Share

Bertemu dengan Mata Tertutup

Setelah beberapa menit, akhirnya si kecil itu sampai di sebuah rumah besar nan mewah. Zio langsung membuka pintu mobil untuk mempersilakan sang tuan putri turun.

"Segeralah beristirahat, Sayang," ucap Zio membuat senyum di bibir Cassie mengembang. 

"Okay, Om Zio," timpalnya seraya turun. "Daddy ada di rumah, 'kan?" lanjutnya. 

Mendengar pertanyaan Cassie perihal Daddy-nya, Zio jadi teringat sesuatu. Dia baru sadar, kalau sekarang dirinya sedang mendapat tugas dari si bos. Akan tetapi, dia malah lupa.

"Ah, Daddy-mu masih di kantor."

"Yah, padahal Cassie sangat merindukan Daddy. Bisakah Om Zio menyuruhnya untuk pulang cepat?"

Zio langsung mengangguk, dia hanya mencoba untuk tidak membuat Cassie sedih. "Pasti, Tuan Putri."

Cassie pun berseri, ia memperlihatkan gigi putihnya yang rapi. "Ya ampun!" kejutnya saat hendak memijakan kaki pada teras rumah. 

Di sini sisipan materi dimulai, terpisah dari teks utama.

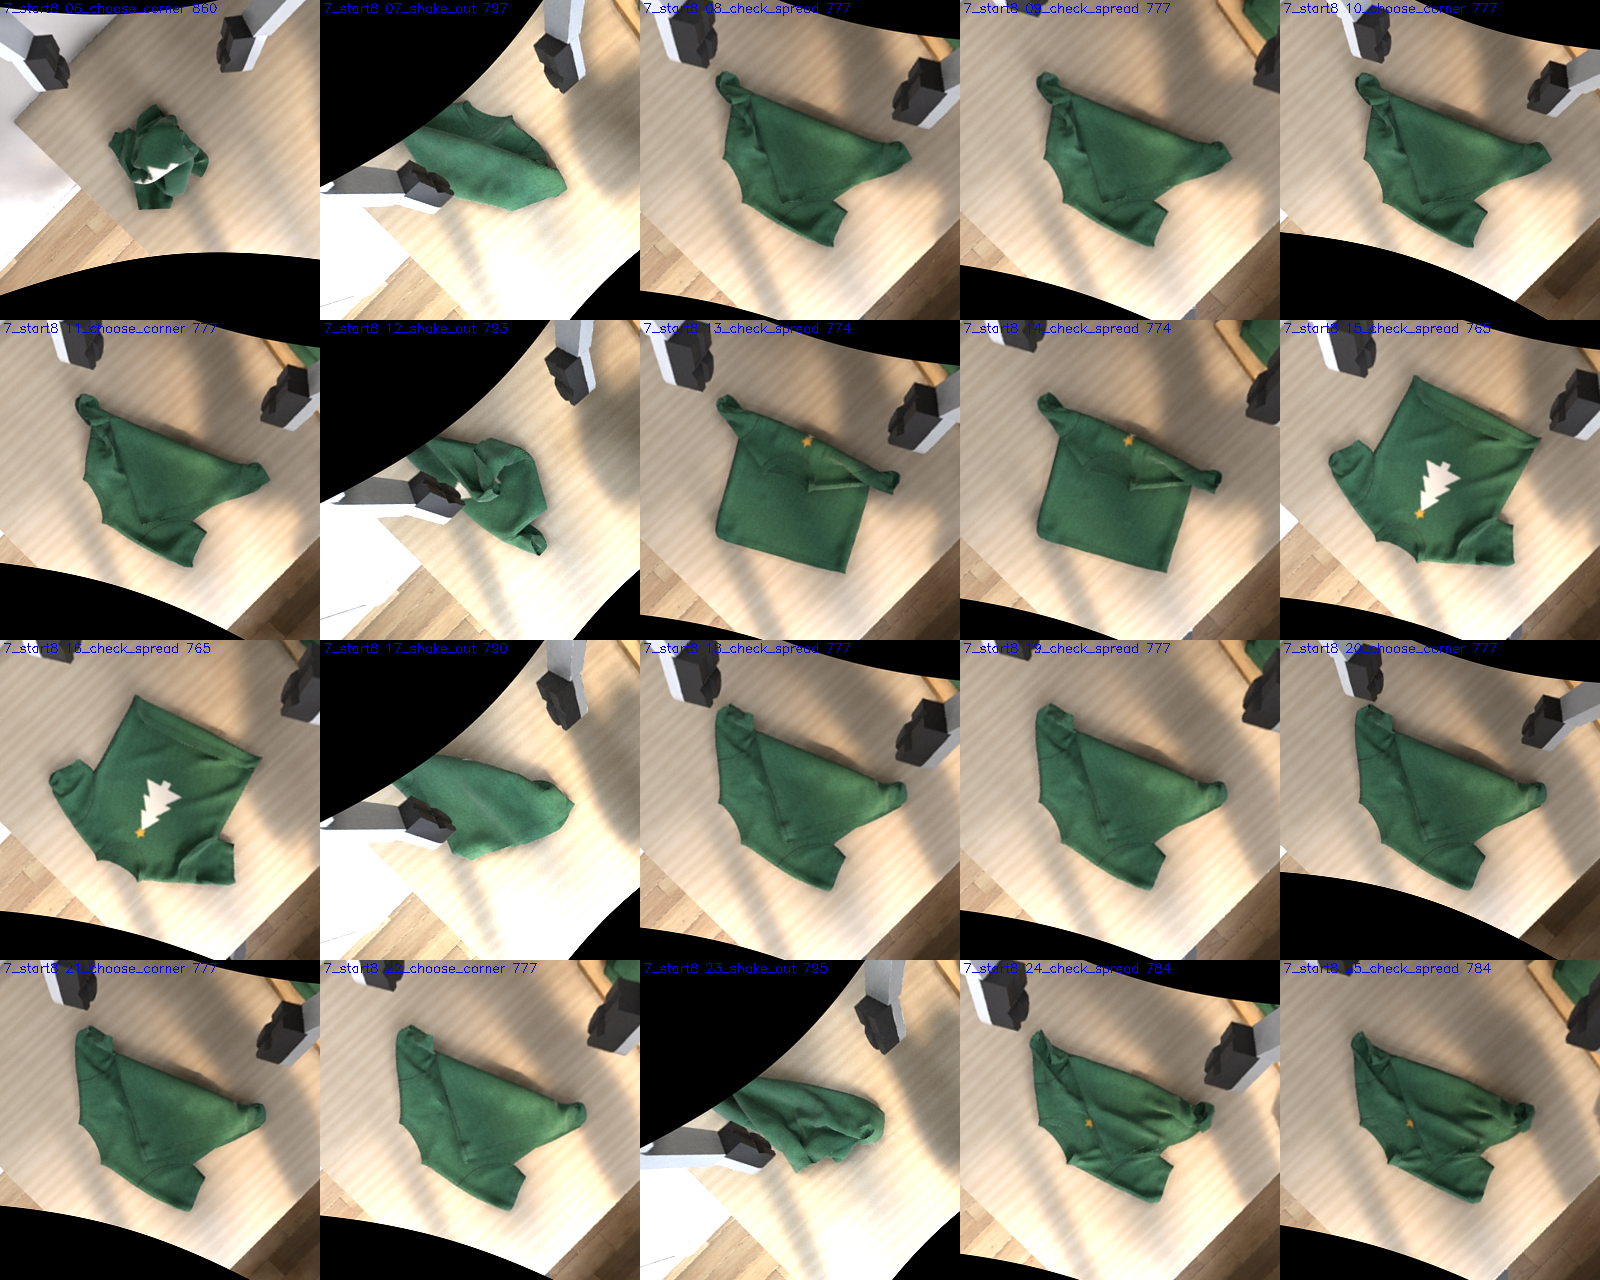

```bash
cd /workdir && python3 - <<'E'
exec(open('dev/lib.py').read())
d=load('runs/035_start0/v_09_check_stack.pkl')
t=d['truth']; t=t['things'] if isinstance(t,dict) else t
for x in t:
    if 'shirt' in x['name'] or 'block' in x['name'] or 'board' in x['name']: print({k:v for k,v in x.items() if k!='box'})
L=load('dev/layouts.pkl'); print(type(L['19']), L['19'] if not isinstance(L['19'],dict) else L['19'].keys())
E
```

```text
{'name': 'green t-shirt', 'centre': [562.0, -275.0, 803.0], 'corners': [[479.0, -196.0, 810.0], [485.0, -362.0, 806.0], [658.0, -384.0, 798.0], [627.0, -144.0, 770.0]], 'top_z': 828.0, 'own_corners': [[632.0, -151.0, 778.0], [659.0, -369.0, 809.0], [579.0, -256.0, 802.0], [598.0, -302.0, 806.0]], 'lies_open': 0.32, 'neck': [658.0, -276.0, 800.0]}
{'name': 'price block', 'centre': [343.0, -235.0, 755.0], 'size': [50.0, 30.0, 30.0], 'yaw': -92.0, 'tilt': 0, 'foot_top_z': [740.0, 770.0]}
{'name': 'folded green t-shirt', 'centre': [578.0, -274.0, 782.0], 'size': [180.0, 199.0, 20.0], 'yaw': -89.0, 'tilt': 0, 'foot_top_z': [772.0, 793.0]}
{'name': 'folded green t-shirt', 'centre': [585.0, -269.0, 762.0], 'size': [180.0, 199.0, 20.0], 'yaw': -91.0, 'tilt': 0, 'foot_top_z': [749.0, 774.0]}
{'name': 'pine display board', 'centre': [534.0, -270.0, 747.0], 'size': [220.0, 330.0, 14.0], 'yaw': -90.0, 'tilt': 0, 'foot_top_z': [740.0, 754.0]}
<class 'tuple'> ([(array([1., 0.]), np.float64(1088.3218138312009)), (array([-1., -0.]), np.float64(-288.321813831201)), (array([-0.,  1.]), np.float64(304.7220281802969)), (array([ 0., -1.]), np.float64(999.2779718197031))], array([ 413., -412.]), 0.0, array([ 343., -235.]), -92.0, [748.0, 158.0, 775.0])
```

"Kenapa, Tuan Putri?" Sontak Zio langsung bertanya. 

"Cassie telah melupakan kalung pemberian Daddy."

"Maksudmu?"

"Tadi saat Om Zio menemukan Cassie, Cassie hendak mengambil kalung itu yang terjatuh di sana. Dan Cassie malah lupa mengambilnya karena terlalu senang bertemu Om Zio," ucapnya dengan suara parau yang terdengar lucu.

"Baiklah, Cassie tenang saja. Om Zio akan mengambilnya ke sana. Semoga saja kalungnya masih ada."

Senyuman dari bibir cerry milik Cassy pun terbentuk. "Thanks, Om Zio."

Kini Zio kembali menghidupkan mobilnya dan segera meluncur ke tempat di mana Cassie ditemukan.

Sesaat setelah mobil itu benar-benar keluar dari gerbang besar di sana, Cassie tiba-tiba memekik, "Astaga!" Mata sipit gadis kecil itu tampak berkaca-kaca. "Aku telah melupakan Aunty. Bagaimana ini? Um ... semoga Om Zio juga bertemu dengan Aunty." Gadis kecil yang polos, Zio mana tahu perihal Jeasy.

¤¤¤¤¤

Jeasy masih di dalam minimarket, antrian di kasir cukup memakan waktu. Padahal, ia sudah lelah berdiri apalagi sambil menahan sakit di kaki. Luka kering yang tampak mencolok di celana bahan berwarna putih tulang itu berhasil menarik perhatian orang-orang di sana. Jeasy sampai harus berkali-kali mencari alasan atas jawaban dari orang-orang yang bertanya. Karena ia tidak mungkin menceritakan bahwa itu luka akibat tembakan. 

Akhirnya Jeasy sudah berdiri paling depan, membayar dua botol minuman dengan beberapa cemilan. Dia tahu kalau anak kecil yang ia selamatkan pasti kelaparan. Tepat saat dia keluar, pandangannya langsung mengedar mencari sosok yang tadi bersamanya. 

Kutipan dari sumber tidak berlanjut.